Cile: cronaca di una sconfitta annunciata

di Marco Consolo –

I risultati delle elezioni del 7 maggio che hanno definito i 51 membri del Consiglio Costituzionale (25 donne, 25 uomini e un rappresentante delle popolazioni originarie) per avanzare in un nuovo processo costituente, hanno confermato le previsioni della vigilia: con un’alta affluenza alle urne, vicina all’85%, la destra ha conquistato la maggioranza dei voti e dei consiglieri. In particolare, nonostante abbia leggermente diminuito i consensi, l’estrema destra del Partito Repubblicano ha in mano la chiave del processo costituente con i suoi 23 rappresentanti, ed il potere di veto. Il risultato apre un nuovo scenario politico ancora fortemente incerto, in una transizione post-dittatura che sembra non avere fine. Ma andiamo con ordine.

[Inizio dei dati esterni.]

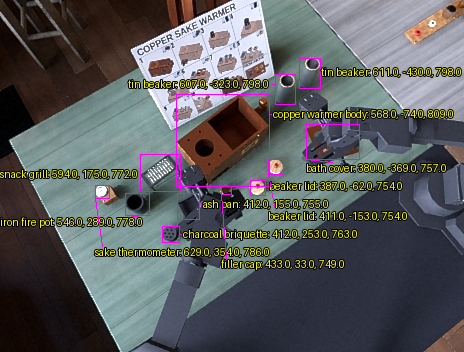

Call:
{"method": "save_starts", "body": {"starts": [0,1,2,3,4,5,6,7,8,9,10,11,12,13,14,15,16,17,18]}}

I risultati sono stati la seconda doccia fredda per chi aveva scommesso su un vero cambiamento costituzionale e, allo stesso tempo, una bocciatura del governo Boric. Una sconfitta che si aggiunge a quella nel referendum del 4 settembre 2022, quando con un secco 62 % era stata respinta la proposta di nuovo testo della Carta Magna, preparato dalla “Convenzione Costituzionale” per sostituire quello della dittatura civico-militare di Pinochet.

La destra si è appropriata di quel 62%, come se fosse un’approvazione al proprio operato, quando in realtà le ragioni sono state multiple. È indiscutibile che ci sia stato un importante voto di destra, ma insieme ad un rifiuto anti-élite in molti strati della gioventù ed un voto di castigo all’operato del governo.

Pochi giorni dopo quel risultato, con una forte pressione delle destre, i partiti presenti in Parlamento hanno raggiunto un accordo per la redazione del nuovo testo, affidato ad un “Consiglio costituzionale”. Un accordo spurio, che ha ribaltato la volontà di quasi l’80% della popolazione che, nel 2021, aveva votato a favore di un testo redatto da una “Convenzione costituzionale” e non dal parlamento attuale, “tutore” del processo di elaborazione di questo processo costituente n° 2.

I numeri

I risultati ci consegnano un “Consiglio costituzionale” con una schiacciante maggioranza delle destre, in sintonia con l’onda lunga della precedente sconfitta, anche a causa di una legge elettorale fortemente maggioritaria e diseguale,

In questa occasione, le destre si sono presentate divise in ben 3 liste: quella più estrema e pinochetista del Partito Repubblicano; quella “tradizionale” nella coalizione “Cile Sicuro” (Unione Democratica Indipendente, Renovaciòn Nacional ed Evopoli); e quella “neo-populista” del “Partito della gente”. Il Partito Repubblicano ha avuto una forte affermazione (quasi il 36% dei votanti e 23 eletti), a scapito di quella “tradizionale” (21% ed 11 eletti), mentre l’ultima non ha passato la soglia di sbarramento, nonostante il 5,48 % (537.000 voti).  Il risultato del Partito Repubblicano è stata una sorpresa per la stessa destra tradizionale, fortemente ridimensionata, che perde l’egemonia a favore di una destra estrema, paradossalmente legittimata attraverso il voto, e che oggi ha il boccino in mano per scrivere la nuova Carta Magna.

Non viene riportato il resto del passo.